Quand j'eus soupé, et, bon gré mal gré, mangé plus que ma faim (la Marion se dépitant quand je ne faisais pas assez d'honneur à ses mets), mon oncle voulut voir quelque preuve de mon travail à Paris et de mes progrès en peinture.
– Tu crois, sans doute, que ce serait margaritas ante porcos, dit-il gaiement; tu te trompes. Pour juger ce qui est fait pour les yeux, il ne faut que des yeux. Allons, déballe! Je veux voir les chefs-d'oeuvre de mon futur grand homme.
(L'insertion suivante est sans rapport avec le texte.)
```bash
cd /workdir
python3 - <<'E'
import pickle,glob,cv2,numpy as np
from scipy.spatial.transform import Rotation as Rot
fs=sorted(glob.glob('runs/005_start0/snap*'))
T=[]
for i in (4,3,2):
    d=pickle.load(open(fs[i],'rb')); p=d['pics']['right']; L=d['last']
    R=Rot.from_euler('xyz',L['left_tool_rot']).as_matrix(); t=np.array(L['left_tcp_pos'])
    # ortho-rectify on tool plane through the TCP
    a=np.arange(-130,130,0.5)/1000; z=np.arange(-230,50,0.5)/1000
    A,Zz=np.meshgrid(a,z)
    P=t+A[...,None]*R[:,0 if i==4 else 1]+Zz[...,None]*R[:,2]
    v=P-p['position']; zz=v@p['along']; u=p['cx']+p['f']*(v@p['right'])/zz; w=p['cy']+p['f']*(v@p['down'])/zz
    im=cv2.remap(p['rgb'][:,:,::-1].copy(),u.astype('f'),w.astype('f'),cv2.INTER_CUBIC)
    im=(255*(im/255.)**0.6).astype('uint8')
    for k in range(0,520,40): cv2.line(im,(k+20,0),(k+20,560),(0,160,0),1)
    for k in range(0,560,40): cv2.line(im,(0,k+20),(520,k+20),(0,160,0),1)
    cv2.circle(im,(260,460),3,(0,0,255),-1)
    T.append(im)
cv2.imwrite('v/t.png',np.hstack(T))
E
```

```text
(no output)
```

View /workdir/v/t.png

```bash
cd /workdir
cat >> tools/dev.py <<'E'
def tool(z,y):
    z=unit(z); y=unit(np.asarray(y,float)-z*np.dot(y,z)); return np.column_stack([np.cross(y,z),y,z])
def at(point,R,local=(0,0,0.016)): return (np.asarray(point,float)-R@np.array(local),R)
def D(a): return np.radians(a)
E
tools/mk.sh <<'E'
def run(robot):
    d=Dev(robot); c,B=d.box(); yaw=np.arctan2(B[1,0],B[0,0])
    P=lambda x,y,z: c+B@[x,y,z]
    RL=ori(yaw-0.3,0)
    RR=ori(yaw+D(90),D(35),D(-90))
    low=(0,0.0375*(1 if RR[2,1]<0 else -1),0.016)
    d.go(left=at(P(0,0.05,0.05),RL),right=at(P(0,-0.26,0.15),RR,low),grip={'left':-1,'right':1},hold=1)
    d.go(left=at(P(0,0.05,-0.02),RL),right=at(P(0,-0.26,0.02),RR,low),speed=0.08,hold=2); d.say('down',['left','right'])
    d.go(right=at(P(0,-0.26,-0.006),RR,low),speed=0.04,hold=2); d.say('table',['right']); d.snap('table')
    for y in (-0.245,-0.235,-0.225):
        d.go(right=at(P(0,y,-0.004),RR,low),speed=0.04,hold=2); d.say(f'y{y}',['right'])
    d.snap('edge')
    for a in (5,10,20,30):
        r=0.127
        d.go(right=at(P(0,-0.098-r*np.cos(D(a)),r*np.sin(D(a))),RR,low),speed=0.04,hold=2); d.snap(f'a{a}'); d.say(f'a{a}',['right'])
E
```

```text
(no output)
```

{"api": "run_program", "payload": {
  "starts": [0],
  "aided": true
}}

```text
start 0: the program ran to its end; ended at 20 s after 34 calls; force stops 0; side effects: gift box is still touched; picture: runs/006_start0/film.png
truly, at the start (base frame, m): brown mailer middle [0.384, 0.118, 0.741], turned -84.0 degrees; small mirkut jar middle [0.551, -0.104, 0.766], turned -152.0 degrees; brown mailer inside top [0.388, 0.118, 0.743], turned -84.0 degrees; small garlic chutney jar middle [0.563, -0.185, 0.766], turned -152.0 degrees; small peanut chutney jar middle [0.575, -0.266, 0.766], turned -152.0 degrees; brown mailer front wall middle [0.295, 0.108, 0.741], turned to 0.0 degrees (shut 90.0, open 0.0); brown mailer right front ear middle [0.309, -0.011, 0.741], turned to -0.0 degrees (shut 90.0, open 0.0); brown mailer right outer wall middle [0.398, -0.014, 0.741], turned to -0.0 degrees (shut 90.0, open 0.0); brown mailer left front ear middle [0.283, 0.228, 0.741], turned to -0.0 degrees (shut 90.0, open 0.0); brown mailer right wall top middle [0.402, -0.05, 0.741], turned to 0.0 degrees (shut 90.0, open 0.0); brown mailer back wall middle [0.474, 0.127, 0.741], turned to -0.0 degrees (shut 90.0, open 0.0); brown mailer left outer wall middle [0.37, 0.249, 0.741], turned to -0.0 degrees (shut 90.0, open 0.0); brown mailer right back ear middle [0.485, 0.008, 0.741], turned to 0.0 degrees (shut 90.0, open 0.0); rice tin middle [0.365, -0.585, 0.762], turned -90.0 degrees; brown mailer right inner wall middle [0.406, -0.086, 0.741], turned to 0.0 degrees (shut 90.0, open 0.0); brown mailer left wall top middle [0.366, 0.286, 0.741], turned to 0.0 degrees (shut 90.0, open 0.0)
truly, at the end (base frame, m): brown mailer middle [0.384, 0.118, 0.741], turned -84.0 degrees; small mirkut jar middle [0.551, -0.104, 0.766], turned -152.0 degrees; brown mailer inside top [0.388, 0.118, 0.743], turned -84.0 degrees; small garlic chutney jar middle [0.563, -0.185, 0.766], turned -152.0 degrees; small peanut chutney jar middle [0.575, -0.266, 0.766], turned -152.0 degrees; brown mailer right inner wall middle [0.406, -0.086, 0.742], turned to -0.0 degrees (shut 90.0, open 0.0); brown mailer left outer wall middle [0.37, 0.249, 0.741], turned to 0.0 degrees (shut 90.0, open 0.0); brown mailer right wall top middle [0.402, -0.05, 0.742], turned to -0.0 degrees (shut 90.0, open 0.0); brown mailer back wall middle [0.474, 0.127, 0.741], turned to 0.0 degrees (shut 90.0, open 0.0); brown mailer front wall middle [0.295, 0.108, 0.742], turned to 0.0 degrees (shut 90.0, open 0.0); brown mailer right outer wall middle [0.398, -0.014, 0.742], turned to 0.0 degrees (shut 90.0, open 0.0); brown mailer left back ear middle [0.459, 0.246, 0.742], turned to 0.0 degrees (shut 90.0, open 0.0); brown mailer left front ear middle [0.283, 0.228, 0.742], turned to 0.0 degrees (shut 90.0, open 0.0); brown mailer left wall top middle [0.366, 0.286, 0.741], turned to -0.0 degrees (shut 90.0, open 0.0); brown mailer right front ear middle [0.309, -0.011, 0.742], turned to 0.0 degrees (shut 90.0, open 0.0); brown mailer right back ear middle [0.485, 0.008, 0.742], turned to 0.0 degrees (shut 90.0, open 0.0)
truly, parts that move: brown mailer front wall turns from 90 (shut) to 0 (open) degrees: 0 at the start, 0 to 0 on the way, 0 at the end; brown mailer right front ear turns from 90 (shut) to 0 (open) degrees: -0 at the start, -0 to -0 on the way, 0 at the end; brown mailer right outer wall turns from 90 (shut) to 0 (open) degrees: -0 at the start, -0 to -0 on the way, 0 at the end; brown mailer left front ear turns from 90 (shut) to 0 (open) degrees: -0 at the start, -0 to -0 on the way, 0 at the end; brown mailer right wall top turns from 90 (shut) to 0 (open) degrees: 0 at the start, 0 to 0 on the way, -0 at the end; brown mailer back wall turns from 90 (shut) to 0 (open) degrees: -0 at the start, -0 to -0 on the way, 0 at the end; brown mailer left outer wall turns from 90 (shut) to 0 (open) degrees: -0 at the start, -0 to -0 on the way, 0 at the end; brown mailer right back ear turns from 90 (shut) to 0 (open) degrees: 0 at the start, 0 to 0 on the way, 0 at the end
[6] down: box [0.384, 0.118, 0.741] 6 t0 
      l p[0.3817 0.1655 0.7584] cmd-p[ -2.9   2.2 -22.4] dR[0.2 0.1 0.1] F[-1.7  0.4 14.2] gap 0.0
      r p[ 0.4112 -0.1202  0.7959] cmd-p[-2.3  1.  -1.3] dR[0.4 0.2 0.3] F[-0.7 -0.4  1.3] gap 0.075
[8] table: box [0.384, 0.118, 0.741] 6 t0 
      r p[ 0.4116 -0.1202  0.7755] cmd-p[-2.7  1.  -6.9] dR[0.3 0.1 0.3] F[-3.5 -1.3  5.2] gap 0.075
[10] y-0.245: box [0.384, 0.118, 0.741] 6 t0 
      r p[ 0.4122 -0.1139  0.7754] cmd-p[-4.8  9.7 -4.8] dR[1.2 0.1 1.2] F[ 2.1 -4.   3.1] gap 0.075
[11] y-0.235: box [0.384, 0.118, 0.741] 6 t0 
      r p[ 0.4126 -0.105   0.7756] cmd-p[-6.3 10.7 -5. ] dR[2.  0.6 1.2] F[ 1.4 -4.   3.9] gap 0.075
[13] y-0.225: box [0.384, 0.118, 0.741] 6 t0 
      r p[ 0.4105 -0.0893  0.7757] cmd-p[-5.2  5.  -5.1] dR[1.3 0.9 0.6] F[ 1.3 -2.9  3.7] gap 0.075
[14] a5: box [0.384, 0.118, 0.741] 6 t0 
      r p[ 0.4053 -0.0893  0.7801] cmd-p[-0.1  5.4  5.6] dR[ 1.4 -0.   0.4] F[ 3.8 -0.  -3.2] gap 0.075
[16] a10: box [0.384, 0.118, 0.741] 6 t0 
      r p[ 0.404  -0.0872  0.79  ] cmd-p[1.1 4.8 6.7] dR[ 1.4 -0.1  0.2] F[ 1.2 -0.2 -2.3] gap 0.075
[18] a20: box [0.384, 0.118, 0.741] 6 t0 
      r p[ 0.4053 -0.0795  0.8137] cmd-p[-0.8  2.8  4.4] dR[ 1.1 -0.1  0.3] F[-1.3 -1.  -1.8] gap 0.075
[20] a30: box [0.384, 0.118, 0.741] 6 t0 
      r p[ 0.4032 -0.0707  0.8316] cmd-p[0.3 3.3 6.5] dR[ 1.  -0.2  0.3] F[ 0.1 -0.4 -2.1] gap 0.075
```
Il me fallut ouvrir ma malle et la retourner dans tous les sens pour lui prouver que je n'avais qu'un très-mince et très-portatif attirait de peintre en voyage, et pas le plus petit croquis à lui montrer.
Il en fut très-mortifié.
– Ça n'est pas aimable de ta part, s'écria-t-il. Tu devais bien penser que je m'intéresserais à tes grands talents, et je commence à croire que tu n'as rien fait qui vaille dans ton Paris. S'il en était autrement, tu te serais appliqué pour m'apporter au moins une jolie image coloriée par toi. Tu avais des dispositions, cela est sûr; mais je parierais que tu n'as songé qu'à flâner, là-bas!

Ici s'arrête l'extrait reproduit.